Traceability has also been a continued area of attention for Continental and its newly developed Continental Crimp Cloud is a prime example of this.

“The Continental Crimp Cloud is a connected solution which can take operations to the next level,” said Weston.

“What it’s really doing is taking from the assembly process and log all of that through a digital crimper.

“When we make a hose assembly, we make a piece of equipment where hydraulic power dyes squash the fitting over the end of the hose. That is essentially what this machine does.”
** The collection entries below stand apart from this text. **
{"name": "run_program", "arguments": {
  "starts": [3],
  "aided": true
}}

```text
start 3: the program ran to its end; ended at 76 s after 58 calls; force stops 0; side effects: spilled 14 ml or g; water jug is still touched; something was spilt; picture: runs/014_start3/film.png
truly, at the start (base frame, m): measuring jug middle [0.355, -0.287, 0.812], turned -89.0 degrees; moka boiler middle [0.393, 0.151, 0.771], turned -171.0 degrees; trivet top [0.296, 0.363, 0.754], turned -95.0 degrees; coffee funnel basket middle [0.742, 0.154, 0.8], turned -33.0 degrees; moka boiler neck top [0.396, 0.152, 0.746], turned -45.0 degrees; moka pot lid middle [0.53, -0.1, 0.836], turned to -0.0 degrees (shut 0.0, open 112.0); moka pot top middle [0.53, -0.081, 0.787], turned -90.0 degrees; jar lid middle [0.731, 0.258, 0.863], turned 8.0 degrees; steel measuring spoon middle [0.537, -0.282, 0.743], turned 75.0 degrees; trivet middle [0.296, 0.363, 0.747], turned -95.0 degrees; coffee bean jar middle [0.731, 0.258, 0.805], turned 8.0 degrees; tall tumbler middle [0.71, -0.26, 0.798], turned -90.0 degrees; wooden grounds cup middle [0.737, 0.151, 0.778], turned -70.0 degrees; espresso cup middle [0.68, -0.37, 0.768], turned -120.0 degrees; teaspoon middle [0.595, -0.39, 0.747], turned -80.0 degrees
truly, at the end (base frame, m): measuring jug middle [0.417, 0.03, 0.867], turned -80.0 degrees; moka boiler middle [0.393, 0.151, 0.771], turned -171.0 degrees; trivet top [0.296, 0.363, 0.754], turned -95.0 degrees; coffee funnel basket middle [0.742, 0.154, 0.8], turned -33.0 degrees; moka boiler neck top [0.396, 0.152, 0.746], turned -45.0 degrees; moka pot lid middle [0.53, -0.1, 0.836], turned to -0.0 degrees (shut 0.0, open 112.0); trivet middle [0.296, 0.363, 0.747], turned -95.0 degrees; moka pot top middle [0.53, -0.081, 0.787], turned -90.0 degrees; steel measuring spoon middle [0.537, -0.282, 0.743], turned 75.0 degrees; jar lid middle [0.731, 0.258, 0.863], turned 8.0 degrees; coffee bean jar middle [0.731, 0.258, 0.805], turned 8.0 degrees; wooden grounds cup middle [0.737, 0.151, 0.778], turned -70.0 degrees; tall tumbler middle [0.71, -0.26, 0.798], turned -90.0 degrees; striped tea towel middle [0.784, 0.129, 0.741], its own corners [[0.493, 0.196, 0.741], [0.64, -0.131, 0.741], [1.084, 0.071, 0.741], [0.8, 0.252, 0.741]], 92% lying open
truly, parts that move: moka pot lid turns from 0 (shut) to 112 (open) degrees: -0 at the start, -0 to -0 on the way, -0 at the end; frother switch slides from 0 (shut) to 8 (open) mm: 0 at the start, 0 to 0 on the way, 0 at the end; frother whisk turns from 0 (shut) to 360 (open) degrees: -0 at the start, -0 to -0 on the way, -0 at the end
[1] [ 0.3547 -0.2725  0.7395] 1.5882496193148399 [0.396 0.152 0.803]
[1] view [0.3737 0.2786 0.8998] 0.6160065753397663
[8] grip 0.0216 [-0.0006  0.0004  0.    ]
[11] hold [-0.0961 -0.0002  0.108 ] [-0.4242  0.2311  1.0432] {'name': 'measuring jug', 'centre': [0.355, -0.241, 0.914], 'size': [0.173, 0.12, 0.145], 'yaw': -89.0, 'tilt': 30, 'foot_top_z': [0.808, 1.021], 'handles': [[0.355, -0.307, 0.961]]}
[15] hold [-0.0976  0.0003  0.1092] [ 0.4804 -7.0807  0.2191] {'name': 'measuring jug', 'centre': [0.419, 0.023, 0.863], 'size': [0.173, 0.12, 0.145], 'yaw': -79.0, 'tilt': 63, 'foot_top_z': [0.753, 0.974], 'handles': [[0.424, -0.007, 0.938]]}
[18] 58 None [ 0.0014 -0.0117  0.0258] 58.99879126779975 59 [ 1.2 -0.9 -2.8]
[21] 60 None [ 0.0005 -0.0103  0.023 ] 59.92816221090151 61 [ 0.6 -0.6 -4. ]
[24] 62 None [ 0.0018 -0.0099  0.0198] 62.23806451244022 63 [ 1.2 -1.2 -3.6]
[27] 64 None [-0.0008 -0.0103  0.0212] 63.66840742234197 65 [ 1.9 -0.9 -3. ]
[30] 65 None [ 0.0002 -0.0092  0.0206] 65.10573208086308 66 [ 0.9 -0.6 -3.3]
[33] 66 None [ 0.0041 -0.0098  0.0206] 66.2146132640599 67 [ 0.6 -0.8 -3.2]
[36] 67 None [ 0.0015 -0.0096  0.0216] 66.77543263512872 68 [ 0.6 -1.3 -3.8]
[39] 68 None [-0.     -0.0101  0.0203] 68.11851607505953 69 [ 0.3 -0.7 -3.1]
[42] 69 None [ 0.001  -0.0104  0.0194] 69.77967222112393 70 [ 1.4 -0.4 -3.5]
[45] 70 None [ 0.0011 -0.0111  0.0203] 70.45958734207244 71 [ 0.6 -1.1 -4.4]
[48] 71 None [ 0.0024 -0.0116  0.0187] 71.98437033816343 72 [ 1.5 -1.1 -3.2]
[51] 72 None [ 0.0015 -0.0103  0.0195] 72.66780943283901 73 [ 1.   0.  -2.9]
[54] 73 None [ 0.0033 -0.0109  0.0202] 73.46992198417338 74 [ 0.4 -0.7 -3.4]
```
In the past, to get the right crimp and attachment you would take certain measurements and make sure the crimp is done right and then when finished you measure it to make sure the correct crimp diameter is present and then a pressure test is conducted it and holds the crimp for 20 minutes to watch the pressure decline by a certain amount, giving them valuable insight into the right pressure.

“If you didn’t do that you might blow the end off or have a leak, but this nee machinery of ours avoids that issue.

“The old school way has been done for years so what continental has done is develop a side unit because it used to be manual nobs to set measurements, but this now fully integrates with the unit so you can click on there and say I am using this hose and this fitting and it will automatically know the crimp measurements, you then hit the green button and it is ready to go.”

The software also acts as a historical log which will limit downtime because the perfect pressure for each line will be logged and can be applied again and again.

“You also know who did that crimp and when they did it and what the finished specification were and then that all gets uploaded into the new Crimp Cloud, it is a full asset database,” said Weston.

“You’ll have all of that information logged and you can drag that out at any point, even upload certifications, like when you do the pressure test you can do a report and attach it to the hose so if an auditor comes over asking how old the hoses are you can pull up that data and it is all done.”

The possible savings, on time lost, stock and general costs, will also receive an added layer of security through the system.

“If you have a failure then you lose your batch, you can then check the hose and find out if it was assembled correctly, it is a fully integrated system that uses full traceability,” said Weston.